In article <Iyx1Fy.DG9@news.boeing.com>,
Albert Manfredi <albert.e.manfredi@nospam.com> wrote:
>This second example is a message from another IP subnet, 138.139.0.0 to
>the IP subnet 10.1.1.0. So interface 138.139.92.167 had to find a router
>to the 10.1.1.0 subnet, and the first entry:
>0.0.0.0 0.0.0.0 138.139.0.1 138.139.92.167 20
>as well as the last entry:
>Default Gateway: 138.139.0.1
>are used.
No, the more specific entry gets used. If the destination is not
in the ARP table, then an ARP will be needed.
If a packet came in from a 10.1.1 source IP destined for
138.139, then which interface would it have come in on? If it
came in over the 138.139 interface then you have asymmetric routing
and things are allowed to break in that case. If it came in over
the 10.1.1 interface then the MAC would have been learned when
the packet was received.
So if there is a 138.139 packet to go out the 10.1.1 interface
then the MAC would normally be there for a reply packet
[unless the ARP entry timed out.] Neglecting the timeout case
for the moment, for a 138.139 packet to want to go out 10.1.1
and if there is no ARP entry, then the packet must be a new
flow. This is where it starts to get a bit messy.

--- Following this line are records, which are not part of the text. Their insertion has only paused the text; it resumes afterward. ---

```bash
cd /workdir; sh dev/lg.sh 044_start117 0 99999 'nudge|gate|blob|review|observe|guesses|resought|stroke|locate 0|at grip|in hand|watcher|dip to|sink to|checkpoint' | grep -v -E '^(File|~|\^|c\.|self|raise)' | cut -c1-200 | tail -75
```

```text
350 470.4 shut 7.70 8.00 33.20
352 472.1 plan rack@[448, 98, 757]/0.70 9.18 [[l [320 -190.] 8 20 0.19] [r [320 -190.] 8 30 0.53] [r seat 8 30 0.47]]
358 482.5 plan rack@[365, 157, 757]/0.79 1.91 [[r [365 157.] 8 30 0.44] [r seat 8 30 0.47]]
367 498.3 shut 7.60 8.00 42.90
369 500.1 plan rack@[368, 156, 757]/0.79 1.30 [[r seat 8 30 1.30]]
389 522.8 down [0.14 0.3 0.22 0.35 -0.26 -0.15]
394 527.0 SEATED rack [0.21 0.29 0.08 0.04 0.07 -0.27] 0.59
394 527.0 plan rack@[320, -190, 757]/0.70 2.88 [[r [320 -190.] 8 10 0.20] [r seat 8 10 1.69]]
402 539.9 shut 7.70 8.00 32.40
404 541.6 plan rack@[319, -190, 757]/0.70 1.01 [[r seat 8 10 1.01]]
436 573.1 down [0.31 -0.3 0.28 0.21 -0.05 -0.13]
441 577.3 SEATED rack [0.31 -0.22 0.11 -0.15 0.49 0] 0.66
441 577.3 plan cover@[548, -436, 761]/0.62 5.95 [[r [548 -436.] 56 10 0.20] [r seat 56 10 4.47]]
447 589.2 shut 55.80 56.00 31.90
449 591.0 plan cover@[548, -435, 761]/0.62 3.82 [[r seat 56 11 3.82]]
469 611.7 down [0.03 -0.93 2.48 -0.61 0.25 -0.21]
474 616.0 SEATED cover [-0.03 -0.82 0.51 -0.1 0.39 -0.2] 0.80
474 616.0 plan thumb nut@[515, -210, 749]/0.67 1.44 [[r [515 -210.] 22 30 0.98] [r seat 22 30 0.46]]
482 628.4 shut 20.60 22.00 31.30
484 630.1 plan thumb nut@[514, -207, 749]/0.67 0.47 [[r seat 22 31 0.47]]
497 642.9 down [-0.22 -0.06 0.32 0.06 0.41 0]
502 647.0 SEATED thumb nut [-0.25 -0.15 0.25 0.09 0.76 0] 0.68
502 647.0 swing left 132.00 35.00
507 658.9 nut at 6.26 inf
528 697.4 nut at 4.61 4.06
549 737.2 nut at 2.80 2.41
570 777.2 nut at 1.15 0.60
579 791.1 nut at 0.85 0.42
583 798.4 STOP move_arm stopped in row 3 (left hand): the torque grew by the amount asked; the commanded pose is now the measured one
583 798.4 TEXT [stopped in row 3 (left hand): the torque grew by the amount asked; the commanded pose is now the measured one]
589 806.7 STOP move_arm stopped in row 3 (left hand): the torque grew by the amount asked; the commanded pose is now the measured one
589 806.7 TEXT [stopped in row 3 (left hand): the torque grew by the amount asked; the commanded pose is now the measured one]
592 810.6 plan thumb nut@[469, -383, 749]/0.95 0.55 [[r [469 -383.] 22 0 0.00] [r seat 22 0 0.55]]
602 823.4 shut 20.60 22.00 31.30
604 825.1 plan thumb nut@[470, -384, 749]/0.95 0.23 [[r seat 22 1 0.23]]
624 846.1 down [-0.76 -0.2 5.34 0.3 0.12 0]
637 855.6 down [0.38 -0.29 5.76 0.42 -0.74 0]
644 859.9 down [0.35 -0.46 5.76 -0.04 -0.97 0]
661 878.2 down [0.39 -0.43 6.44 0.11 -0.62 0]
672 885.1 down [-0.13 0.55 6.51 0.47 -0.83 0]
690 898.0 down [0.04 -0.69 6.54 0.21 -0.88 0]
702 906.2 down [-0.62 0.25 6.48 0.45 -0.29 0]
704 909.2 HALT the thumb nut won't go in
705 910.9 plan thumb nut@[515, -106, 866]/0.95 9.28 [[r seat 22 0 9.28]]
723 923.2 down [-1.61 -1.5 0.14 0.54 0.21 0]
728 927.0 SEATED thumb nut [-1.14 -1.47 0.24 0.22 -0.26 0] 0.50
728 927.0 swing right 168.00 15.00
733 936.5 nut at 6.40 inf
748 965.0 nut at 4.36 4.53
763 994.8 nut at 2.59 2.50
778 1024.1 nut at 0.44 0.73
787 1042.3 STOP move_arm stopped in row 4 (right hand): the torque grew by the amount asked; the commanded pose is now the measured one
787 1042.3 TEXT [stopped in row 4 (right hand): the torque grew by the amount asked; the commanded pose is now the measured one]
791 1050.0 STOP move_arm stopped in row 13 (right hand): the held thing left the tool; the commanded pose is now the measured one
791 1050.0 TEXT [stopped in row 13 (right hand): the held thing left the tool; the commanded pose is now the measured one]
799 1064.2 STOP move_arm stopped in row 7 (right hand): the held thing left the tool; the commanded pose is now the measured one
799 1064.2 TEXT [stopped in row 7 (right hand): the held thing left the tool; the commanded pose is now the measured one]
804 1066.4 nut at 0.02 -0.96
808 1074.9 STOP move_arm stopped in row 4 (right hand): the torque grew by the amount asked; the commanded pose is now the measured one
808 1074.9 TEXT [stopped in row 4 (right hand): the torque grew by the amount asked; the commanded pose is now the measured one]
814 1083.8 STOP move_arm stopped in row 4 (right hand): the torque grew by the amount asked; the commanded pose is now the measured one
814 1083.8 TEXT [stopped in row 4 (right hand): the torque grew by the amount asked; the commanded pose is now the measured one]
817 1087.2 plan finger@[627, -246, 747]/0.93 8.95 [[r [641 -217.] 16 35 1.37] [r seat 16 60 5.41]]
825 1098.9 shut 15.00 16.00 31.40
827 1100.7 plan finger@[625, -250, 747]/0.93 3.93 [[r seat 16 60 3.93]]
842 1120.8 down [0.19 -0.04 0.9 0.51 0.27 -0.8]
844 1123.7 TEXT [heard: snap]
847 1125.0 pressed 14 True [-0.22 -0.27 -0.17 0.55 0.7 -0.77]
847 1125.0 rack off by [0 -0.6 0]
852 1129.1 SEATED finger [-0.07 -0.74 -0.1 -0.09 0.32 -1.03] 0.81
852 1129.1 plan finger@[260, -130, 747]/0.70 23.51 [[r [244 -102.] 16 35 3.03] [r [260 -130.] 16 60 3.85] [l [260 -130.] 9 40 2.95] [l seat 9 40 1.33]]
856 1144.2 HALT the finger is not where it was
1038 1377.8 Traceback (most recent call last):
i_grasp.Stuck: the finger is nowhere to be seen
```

In -most- operating systems, when an ARP needs to go out with
a particular source IP, the subnet broadcast address for that IP
is used, and if the destination is in a different subnet then
either you get no answer (and the flow fails) or else a device
proxy-ARPs in order to act as a router to get the packets to the
proper place.
In Windows 2000 and XP (and possibly a few others), if the the gateway
for an interface is in a different subnet, then an ARP for the gateway
is sent to the "all stations" broadcast IP (255.255.255.255), which
then answers directly [which it can do by reading the MAC off of the
ARP packet], and you get conversations flowing at layer 2 even
though the layer 3 is funky. This process is not invalid, but
it is unusual.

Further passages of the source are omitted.